В своем докладе кабинету лорд Керзон видел эвакуацию в ином свете. «Мне бы хотелось изобразить ее без импрессионистских тонов, — говорил он, — но так, как это должно произойти. Эвакуация и финальные сцены будут происходить ночью. Наши орудия до последнего момента будут продолжать вести огонь... но противник будет брать окопы один за другим, и должен настать момент, когда прозвучит прощальное „спасайся, кто может“ и дезорганизованная толпа в отчаянии устремится к берегу и к кораблям. Будут падать снаряды, а пули пробивать себе путь сквозь массу бегущих людей... Представьте себе рвущиеся к судам тысячи полубезумных солдат, переполненные палубы, ночную панику, агонию раненых, горы убитых. Не требуется богатого воображения, чтобы представить себе сцену, которая будет пылать в сердцах и совести британской нации и в будущих поколениях».

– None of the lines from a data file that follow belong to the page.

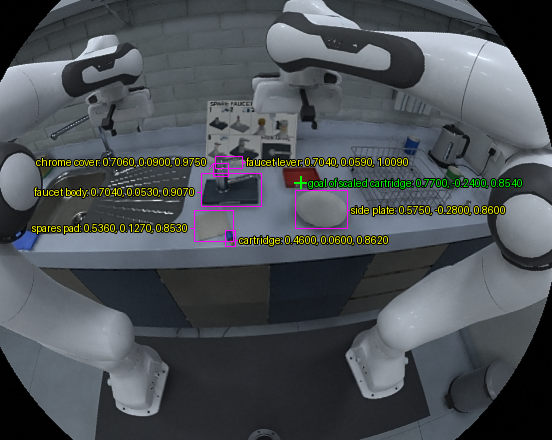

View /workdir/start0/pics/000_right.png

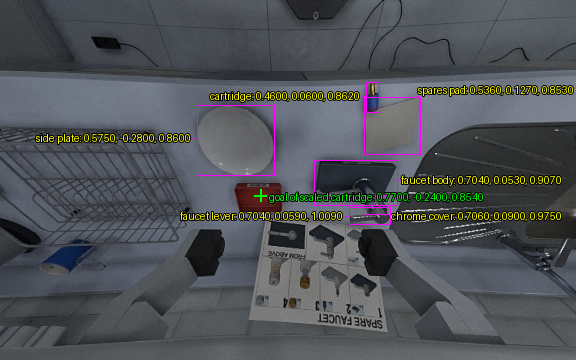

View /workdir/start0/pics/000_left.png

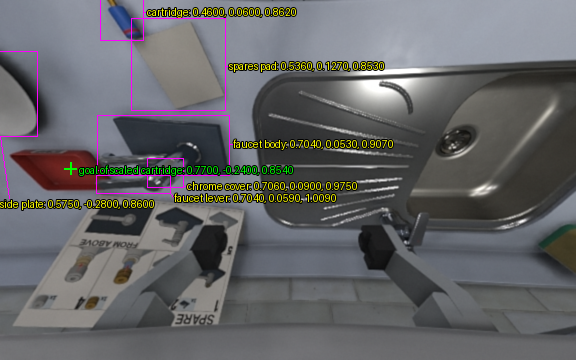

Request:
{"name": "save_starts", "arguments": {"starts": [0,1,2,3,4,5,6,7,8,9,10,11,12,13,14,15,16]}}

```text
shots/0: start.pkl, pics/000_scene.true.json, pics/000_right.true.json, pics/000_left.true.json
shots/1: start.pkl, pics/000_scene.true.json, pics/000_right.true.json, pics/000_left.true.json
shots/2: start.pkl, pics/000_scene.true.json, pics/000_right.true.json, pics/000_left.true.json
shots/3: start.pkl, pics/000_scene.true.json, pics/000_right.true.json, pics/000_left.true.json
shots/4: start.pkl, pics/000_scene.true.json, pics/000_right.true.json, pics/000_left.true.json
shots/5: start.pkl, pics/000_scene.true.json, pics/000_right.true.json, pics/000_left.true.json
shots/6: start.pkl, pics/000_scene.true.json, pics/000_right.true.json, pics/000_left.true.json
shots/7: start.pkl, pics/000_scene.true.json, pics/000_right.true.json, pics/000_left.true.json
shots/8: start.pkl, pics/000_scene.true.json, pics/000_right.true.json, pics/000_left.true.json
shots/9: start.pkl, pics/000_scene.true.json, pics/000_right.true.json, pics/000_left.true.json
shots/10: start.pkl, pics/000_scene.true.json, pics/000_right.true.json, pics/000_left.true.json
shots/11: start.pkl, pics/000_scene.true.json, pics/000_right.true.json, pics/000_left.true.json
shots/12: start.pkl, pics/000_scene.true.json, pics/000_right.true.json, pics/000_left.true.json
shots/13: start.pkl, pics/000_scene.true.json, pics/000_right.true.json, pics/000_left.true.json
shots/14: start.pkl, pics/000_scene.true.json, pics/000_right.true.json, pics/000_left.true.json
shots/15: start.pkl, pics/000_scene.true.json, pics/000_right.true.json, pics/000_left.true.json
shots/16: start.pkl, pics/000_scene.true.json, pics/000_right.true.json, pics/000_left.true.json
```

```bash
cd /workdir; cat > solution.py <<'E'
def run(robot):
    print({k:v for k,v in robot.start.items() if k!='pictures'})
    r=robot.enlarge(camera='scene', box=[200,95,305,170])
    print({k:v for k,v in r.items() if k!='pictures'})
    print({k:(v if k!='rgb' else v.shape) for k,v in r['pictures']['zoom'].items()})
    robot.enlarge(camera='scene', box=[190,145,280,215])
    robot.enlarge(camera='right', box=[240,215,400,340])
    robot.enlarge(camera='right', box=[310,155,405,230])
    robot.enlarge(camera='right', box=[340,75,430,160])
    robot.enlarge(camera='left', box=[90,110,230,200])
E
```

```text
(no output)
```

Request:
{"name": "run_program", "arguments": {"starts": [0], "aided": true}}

Между этими двумя, предположением-желанием и страшным кошмаром, была еще дюжина других догадок, которые все в равной мере строились на предположениях, в зависимости от удачи и погоды.
Предстояло уйти так же, как и пришли: как авантюристы — в неизвестное.
Глава 17
...Но в тот же день
Должно закончить труд, начатый мартовскими идами.
Погода была великолепной. В течение трех недель после шторма солнце вставало над спокойным, ласковым морем и уходило вечером в красное марево за горой Атос и Самофракией. Длинные ночи проходили в относительном спокойствии. Случались неожиданные тревоги при свете звезд, когда взрывалась мина, вспыхивала ружейная перестрелка, а днем — беспорядочная орудийная пальба. Но ни одна из сторон не делала попыток предпринять наступление.
При более прохладной погоде солдаты стали меньше болеть. Наконец-то стало в достатке воды и улучшилось питание. На Имбросе была построена пекарня, и солдаты временами видели свежий хлеб. Иногда на короткие интервалы появлялась столовая, и, пока в ней не кончались продукты, солдаты старались промотать свое не растраченное за несколько месяцев жалованье. По подразделениям раздали одеяла, высокие ботинки и даже керосинки, и началась лихорадочная подготовка к зиме. Подобно животным, впадающим в зимнюю спячку, солдаты уходили под землю, перекрывали блиндажи досками и оцинкованной жестью, закапывались глубже и глубже в камень. От движения транспорта, сновавшего взад-вперед между причалом и окопами, веяло чем-то постоянным. Каждый день в один и тот же час проходили повозки с мулами, стояли часовые, группы по внестроевым нарядам пробирались к берегу, а те, кого отправляли в отпуск на острова, возвращались вечерним паромом. Каждый день с регулярностью докеров или шахтеров, заступающих на смену, группы солдат шли на работу на верфи и подземные сооружения. Это была игра в ожидание, и было ощущение безопасности в этих повторяющихся привычках, строительстве объектов, а не их уничтожении.